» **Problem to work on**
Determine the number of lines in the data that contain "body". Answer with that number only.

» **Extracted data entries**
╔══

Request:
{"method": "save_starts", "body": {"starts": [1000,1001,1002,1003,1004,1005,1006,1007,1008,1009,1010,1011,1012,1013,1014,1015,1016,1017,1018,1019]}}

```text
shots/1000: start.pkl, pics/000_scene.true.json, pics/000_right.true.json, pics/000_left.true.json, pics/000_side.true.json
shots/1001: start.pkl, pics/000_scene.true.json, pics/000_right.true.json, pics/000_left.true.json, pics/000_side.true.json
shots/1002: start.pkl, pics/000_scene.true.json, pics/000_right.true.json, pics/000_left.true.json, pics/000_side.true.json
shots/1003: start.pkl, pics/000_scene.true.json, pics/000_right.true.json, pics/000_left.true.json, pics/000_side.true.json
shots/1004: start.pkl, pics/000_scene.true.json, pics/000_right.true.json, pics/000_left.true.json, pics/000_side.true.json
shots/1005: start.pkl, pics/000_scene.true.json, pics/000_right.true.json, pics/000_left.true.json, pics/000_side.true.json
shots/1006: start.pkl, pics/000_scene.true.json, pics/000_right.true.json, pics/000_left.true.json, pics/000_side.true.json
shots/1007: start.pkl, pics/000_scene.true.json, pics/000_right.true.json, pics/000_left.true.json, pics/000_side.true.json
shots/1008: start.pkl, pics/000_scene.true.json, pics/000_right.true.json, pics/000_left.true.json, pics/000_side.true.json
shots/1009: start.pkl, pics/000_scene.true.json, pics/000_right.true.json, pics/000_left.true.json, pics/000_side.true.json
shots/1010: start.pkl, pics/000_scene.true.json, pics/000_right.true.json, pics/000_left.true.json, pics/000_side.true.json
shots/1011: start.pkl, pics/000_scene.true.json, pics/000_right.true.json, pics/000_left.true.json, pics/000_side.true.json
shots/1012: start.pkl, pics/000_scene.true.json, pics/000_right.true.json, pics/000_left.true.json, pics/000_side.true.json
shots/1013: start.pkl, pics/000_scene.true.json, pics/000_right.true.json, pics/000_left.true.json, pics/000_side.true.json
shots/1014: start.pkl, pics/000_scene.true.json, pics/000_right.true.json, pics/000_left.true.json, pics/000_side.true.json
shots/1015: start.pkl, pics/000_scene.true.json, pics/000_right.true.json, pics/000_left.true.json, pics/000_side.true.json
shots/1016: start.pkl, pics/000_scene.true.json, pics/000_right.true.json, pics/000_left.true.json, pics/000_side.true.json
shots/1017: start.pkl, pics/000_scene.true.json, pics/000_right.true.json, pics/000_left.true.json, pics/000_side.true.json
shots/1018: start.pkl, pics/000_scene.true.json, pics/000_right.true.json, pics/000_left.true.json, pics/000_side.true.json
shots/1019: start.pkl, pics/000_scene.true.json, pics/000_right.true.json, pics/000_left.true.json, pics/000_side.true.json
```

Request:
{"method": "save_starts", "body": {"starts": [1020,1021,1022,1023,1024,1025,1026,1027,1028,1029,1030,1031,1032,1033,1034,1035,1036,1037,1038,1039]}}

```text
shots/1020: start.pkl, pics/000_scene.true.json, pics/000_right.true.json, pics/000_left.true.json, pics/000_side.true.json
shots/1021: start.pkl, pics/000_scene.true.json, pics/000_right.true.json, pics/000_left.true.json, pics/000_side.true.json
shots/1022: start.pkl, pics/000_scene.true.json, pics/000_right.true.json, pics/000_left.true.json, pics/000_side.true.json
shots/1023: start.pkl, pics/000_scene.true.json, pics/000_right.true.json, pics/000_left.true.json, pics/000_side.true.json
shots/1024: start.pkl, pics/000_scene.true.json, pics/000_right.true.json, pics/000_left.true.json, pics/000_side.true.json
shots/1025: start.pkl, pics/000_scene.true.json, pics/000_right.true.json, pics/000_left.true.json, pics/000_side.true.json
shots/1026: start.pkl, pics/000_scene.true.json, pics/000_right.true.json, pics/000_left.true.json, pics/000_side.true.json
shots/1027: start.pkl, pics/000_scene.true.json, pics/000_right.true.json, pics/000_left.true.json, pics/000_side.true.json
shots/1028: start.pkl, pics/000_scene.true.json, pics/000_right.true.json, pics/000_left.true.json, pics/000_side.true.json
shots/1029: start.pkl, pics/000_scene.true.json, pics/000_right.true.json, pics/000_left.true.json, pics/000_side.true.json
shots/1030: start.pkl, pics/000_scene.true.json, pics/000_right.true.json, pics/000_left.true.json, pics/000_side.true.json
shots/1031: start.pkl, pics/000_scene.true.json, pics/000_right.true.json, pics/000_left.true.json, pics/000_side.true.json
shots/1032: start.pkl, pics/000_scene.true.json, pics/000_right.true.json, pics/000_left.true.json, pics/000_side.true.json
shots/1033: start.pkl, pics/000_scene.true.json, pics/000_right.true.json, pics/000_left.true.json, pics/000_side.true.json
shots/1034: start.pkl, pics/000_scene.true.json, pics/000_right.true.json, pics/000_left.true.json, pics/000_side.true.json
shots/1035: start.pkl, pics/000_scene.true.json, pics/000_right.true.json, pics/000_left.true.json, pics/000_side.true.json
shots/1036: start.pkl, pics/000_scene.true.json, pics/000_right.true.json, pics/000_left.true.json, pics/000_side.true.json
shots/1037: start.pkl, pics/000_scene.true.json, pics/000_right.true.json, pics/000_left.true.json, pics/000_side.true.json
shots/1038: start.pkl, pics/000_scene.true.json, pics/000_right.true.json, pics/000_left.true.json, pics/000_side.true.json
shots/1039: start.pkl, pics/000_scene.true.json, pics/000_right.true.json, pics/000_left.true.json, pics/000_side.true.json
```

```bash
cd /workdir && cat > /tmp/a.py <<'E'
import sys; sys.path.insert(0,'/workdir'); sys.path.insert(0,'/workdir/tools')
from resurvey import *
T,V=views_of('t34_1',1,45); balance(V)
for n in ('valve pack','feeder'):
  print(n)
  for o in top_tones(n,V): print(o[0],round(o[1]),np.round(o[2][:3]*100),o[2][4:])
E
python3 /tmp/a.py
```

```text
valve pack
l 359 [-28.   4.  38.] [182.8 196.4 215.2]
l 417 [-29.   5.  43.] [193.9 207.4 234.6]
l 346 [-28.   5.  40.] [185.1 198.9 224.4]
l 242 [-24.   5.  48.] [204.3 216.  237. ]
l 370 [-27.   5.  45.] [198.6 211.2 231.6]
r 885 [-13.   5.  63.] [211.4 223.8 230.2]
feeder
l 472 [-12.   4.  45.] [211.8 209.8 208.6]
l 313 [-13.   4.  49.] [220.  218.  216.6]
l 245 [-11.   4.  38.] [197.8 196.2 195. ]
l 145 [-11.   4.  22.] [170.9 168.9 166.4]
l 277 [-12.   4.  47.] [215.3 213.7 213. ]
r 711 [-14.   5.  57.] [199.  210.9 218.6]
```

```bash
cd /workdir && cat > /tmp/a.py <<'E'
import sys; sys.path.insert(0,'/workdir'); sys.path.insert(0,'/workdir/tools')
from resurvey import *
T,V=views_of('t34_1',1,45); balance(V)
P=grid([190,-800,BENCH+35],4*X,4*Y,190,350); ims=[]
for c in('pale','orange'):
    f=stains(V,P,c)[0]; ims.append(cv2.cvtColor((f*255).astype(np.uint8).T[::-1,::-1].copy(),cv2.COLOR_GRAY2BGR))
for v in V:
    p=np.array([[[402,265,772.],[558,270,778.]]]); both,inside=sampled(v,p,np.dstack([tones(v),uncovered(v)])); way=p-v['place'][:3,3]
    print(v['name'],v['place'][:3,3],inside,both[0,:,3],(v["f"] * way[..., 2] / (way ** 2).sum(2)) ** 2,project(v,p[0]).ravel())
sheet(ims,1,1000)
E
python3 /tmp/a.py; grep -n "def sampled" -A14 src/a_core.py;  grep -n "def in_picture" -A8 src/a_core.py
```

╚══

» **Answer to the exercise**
2